I worked with a team of these before. You can rule our certain types of people with tech questions (i.e. never coded before, only coded hacked, etc.). You cannot rule out

* People who read a lot of blogs so know the lingo, but never code

* People who get the theory but can't actually implement something that works without bugs

* People that over-engineer simple things


> People who read a lot of blogs so know the lingo, but never code

I think this is where my definition of "talk like a professional" may be more strict. I'm interested in understanding, in opinions, in the actual engineering.

> People who get the theory but can't actually implement something that works without bugs

Having spent most of my career working with PhDs trying to design and implement signal processing and NLP algorithms, I have experienced a lot of that. Given the proper attitude, it is fairly easy to correct coding deficiencies if someone really understands what they are supposed to be doing.

> People that over-engineer simple things

The greater offenders are fairly easy to detect in a directed technical discussion. The lesser offenders are fairly easy to correct in code review, again given the proper attitude, as they are unlikely to be doing things that require major refactoring.

In short, I think I place much more emphasis on engineering as opposed to coding. My experience has been that any coding issues people with good engineering skills and an attitude worth hiring have are quickly and easily corrected. You cannot really understand the engineering of a system without being able to code it. You might not be as efficient as someone else, but you are capable.


Also:

* People who have been on a team long enough to learn how things should work but lack the skills to really do the coding.

I phone screened a guy fairly recent who had a very long background (~20 years) in a pretty security-conscious field. He did very well in open-ended design discussions and was able to explain his prior work very well. He couldn't code trivial binary tree operations, though. I can only assume that someone else on his team is carrying most of the coding burden. This guy might be great at a PM-type job (or not, I don't interview for those jobs), but not as a dev.


I feel like there is some detail missing here. What constituted doing "very well" on the open-ended questions? How deep into the engineering did you get? Since you mentioned he "might be great at a PM-type job" it sounds like you didn't go very deep on int.
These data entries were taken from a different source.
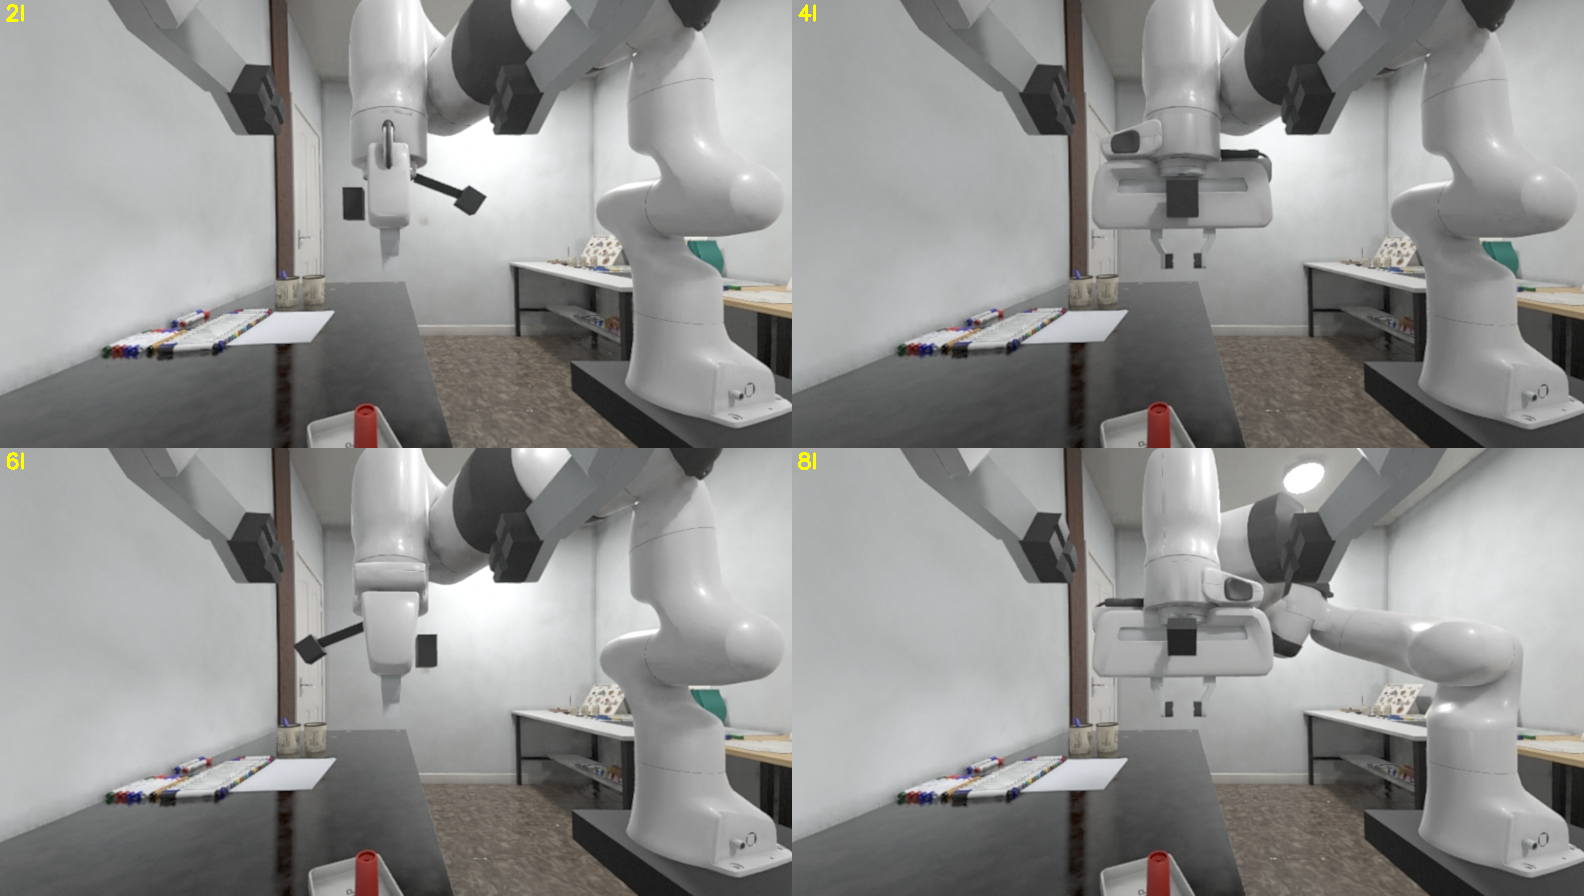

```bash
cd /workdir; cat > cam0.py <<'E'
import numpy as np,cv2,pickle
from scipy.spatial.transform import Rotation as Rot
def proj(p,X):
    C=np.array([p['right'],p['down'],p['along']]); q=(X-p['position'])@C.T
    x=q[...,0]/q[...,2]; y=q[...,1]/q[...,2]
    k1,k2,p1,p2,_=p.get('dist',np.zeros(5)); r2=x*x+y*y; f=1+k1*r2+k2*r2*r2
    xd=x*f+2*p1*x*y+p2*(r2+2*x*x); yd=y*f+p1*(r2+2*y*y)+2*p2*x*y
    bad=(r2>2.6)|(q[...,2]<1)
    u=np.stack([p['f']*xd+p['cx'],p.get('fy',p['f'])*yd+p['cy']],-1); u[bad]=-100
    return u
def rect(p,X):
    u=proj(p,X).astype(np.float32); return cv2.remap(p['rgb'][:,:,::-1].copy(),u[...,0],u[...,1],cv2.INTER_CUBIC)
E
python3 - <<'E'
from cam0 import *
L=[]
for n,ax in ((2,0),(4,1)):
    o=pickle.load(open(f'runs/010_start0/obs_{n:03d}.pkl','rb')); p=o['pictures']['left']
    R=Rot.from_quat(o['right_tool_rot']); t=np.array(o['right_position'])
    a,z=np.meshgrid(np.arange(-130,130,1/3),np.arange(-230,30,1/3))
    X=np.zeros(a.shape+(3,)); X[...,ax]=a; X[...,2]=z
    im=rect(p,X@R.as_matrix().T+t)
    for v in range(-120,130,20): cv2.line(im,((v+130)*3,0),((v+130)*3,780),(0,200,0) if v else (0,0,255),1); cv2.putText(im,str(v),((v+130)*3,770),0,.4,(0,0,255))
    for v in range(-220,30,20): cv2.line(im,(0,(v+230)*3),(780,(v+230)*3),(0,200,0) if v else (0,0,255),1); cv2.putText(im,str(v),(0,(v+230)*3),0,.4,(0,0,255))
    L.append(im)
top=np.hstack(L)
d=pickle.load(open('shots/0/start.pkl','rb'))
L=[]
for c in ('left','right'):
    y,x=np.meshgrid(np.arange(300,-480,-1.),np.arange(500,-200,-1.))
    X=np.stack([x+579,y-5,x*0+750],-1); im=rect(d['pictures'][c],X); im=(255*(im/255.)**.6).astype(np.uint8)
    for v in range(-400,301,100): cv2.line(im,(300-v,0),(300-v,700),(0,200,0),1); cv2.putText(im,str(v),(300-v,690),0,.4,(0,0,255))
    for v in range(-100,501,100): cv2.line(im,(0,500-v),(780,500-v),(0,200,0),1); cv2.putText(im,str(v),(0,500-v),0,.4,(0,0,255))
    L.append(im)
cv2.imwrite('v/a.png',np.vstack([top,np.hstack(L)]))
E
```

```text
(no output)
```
That one was a phone screen, so no it was not the deepest technical dive ever. But in fairness a 1-hour interview is rarely the deepest technical dive possible. I normally pose some big problem like "design a system that accomplishes X at high scale" and then drill into some area iteratively until we're discussing fairly specific details. At the high level I'm looking for the candidate to recognize tradeoffs between centralized/distributed designs, sanely choose the major components, deal with stateful and stateless components, recognize security tradeoffs, etc. As we drill in we might talk about data partitioning, georeplication, or high availability and implementation tradeoffs there. We might get down to the level of something like handling out-of-order change notifications. Rarely do I drill down to the level of file I/O or memory management strategies.